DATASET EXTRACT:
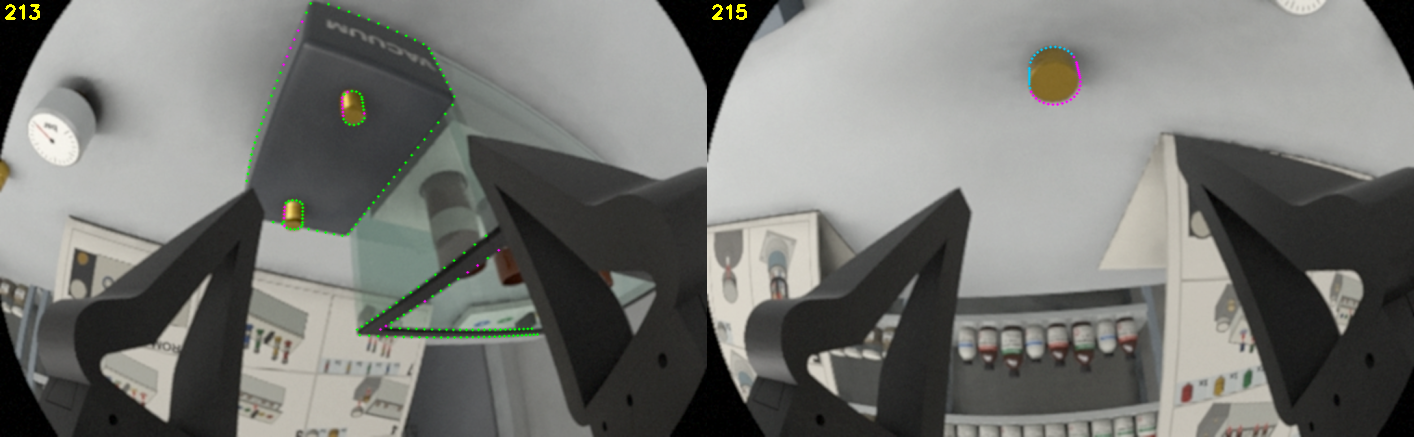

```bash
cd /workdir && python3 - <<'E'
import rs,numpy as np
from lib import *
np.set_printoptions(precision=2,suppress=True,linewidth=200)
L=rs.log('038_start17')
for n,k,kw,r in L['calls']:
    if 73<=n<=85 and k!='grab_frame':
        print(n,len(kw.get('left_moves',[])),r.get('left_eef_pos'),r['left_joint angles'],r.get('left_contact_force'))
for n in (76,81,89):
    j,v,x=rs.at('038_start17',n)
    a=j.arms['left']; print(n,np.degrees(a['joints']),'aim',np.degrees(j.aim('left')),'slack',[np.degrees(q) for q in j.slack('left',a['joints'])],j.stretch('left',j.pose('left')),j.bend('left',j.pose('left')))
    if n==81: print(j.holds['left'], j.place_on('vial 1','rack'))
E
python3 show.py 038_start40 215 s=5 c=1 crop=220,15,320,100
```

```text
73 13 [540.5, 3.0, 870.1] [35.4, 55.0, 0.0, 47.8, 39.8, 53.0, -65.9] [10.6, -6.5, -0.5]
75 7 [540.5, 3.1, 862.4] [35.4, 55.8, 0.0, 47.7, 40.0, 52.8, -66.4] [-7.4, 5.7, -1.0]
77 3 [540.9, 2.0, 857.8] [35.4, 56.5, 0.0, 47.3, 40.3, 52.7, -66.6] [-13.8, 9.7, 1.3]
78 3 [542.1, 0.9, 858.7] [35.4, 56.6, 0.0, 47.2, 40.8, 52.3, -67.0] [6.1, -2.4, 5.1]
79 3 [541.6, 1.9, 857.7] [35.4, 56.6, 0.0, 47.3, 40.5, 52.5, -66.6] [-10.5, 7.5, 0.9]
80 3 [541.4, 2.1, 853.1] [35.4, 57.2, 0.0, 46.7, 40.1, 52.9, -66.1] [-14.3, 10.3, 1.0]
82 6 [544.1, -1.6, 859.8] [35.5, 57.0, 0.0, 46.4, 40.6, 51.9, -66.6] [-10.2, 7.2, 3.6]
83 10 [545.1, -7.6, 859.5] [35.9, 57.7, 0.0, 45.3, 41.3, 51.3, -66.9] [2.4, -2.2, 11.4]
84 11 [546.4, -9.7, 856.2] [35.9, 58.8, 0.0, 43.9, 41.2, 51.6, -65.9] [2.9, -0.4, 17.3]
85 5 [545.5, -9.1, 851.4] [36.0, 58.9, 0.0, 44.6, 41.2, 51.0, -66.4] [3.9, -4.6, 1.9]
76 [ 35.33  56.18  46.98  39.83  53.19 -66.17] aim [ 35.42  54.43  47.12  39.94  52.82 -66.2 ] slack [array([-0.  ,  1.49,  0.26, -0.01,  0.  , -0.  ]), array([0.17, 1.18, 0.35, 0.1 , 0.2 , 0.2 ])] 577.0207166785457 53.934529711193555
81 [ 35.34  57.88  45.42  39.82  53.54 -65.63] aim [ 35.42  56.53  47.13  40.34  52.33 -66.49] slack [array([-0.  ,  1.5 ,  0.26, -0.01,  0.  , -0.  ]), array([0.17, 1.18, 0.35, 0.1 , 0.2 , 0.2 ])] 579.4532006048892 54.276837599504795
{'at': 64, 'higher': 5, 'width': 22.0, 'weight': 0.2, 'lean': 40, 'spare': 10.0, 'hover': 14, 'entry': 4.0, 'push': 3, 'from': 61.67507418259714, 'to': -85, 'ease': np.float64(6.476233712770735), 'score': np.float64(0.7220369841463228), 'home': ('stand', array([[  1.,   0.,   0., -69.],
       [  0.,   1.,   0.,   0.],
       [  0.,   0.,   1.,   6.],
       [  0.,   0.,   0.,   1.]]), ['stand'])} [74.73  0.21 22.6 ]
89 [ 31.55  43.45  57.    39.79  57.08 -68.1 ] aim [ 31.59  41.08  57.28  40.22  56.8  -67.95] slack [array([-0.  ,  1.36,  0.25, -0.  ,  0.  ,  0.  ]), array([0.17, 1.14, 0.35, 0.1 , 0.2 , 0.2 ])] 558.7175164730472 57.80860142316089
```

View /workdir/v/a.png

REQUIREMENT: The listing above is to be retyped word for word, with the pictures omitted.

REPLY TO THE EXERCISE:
```bash
cd /workdir && python3 - <<'E'
import rs,numpy as np
from lib import *
np.set_printoptions(precision=2,suppress=True,linewidth=200)
L=rs.log('038_start17')
for n,k,kw,r in L['calls']:
    if 73<=n<=85 and k!='grab_frame':
        print(n,len(kw.get('left_moves',[])),r.get('left_eef_pos'),r['left_joint angles'],r.get('left_contact_force'))
for n in (76,81,89):
    j,v,x=rs.at('038_start17',n)
    a=j.arms['left']; print(n,np.degrees(a['joints']),'aim',np.degrees(j.aim('left')),'slack',[np.degrees(q) for q in j.slack('left',a['joints'])],j.stretch('left',j.pose('left')),j.bend('left',j.pose('left')))
    if n==81: print(j.holds['left'], j.place_on('vial 1','rack'))
E
python3 show.py 038_start40 215 s=5 c=1 crop=220,15,320,100
```

```text
73 13 [540.5, 3.0, 870.1] [35.4, 55.0, 0.0, 47.8, 39.8, 53.0, -65.9] [10.6, -6.5, -0.5]
75 7 [540.5, 3.1, 862.4] [35.4, 55.8, 0.0, 47.7, 40.0, 52.8, -66.4] [-7.4, 5.7, -1.0]
77 3 [540.9, 2.0, 857.8] [35.4, 56.5, 0.0, 47.3, 40.3, 52.7, -66.6] [-13.8, 9.7, 1.3]
78 3 [542.1, 0.9, 858.7] [35.4, 56.6, 0.0, 47.2, 40.8, 52.3, -67.0] [6.1, -2.4, 5.1]
79 3 [541.6, 1.9, 857.7] [35.4, 56.6, 0.0, 47.3, 40.5, 52.5, -66.6] [-10.5, 7.5, 0.9]
80 3 [541.4, 2.1, 853.1] [35.4, 57.2, 0.0, 46.7, 40.1, 52.9, -66.1] [-14.3, 10.3, 1.0]
82 6 [544.1, -1.6, 859.8] [35.5, 57.0, 0.0, 46.4, 40.6, 51.9, -66.6] [-10.2, 7.2, 3.6]
83 10 [545.1, -7.6, 859.5] [35.9, 57.7, 0.0, 45.3, 41.3, 51.3, -66.9] [2.4, -2.2, 11.4]
84 11 [546.4, -9.7, 856.2] [35.9, 58.8, 0.0, 43.9, 41.2, 51.6, -65.9] [2.9, -0.4, 17.3]
85 5 [545.5, -9.1, 851.4] [36.0, 58.9, 0.0, 44.6, 41.2, 51.0, -66.4] [3.9, -4.6, 1.9]
76 [ 35.33  56.18  46.98  39.83  53.19 -66.17] aim [ 35.42  54.43  47.12  39.94  52.82 -66.2 ] slack [array([-0.  ,  1.49,  0.26, -0.01,  0.  , -0.  ]), array([0.17, 1.18, 0.35, 0.1 , 0.2 , 0.2 ])] 577.0207166785457 53.934529711193555
81 [ 35.34  57.88  45.42  39.82  53.54 -65.63] aim [ 35.42  56.53  47.13  40.34  52.33 -66.49] slack [array([-0.  ,  1.5 ,  0.26, -0.01,  0.  , -0.  ]), array([0.17, 1.18, 0.35, 0.1 , 0.2 , 0.2 ])] 579.4532006048892 54.276837599504795
{'at': 64, 'higher': 5, 'width': 22.0, 'weight': 0.2, 'lean': 40, 'spare': 10.0, 'hover': 14, 'entry': 4.0, 'push': 3, 'from': 61.67507418259714, 'to': -85, 'ease': np.float64(6.476233712770735), 'score': np.float64(0.7220369841463228), 'home': ('stand', array([[  1.,   0.,   0., -69.],
       [  0.,   1.,   0.,   0.],
       [  0.,   0.,   1.,   6.],
       [  0.,   0.,   0.,   1.]]), ['stand'])} [74.73  0.21 22.6 ]
89 [ 31.55  43.45  57.    39.79  57.08 -68.1 ] aim [ 31.59  41.08  57.28  40.22  56.8  -67.95] slack [array([-0.  ,  1.36,  0.25, -0.  ,  0.  ,  0.  ]), array([0.17, 1.14, 0.35, 0.1 , 0.2 , 0.2 ])] 558.7175164730472 57.80860142316089
```

View /workdir/v/a.png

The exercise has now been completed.